Liberté de la presse : ces dispositions et propos qui inquiètent

4 min
À retrouver dans l'émission

Plusieurs dispositions, adoptées ou en projet, ainsi que plusieurs propos du gouvernement, inquiètent au sujet de la liberté de la presse. Revue de presse des idées.

Manifestation le 17 novembre à Toulouse contre la loi sur la sécurité globale
Manifestation le 17 novembre à Toulouse contre la loi sur la sécurité globale Crédits : Lionel BONAVENTURE / AFP - AFP

Le débat sur la liberté de la presse a marqué l'actualité cette semaine. Il s'est décliné de plusieurs façons.

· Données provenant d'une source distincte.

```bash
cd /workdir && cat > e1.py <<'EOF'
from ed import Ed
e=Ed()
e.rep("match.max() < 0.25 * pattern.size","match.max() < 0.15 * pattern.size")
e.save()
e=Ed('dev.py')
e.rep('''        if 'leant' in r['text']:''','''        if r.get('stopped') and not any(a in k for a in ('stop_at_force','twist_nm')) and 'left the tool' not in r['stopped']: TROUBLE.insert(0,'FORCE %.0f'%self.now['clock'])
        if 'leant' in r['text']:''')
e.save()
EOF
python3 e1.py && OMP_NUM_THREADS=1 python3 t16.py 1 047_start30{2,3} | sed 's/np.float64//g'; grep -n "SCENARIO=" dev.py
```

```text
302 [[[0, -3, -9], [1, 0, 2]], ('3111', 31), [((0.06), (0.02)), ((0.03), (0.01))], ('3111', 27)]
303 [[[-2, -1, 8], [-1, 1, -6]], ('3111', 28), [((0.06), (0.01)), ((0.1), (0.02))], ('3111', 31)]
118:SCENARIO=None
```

Par exemple celle-ci: les journalistes doivent-ils s'accréditer dorénavant pour couvrir une manifestation ? C'est ce qu'a laissé entendre mercredi Gérald Darmanin, ministre de l'intérieur, avant de rétropédaler en quelques sortes, et de faire une déclaration beaucoup plus modérée selon laquelle "les journalistes peuvent, sans en avoir l’obligation, prendre contact avec les préfectures en amont des manifestations". Même si le ministre a essayé de calmer le jeu, les inquiétudes sont là et on peut les lire dans la presse.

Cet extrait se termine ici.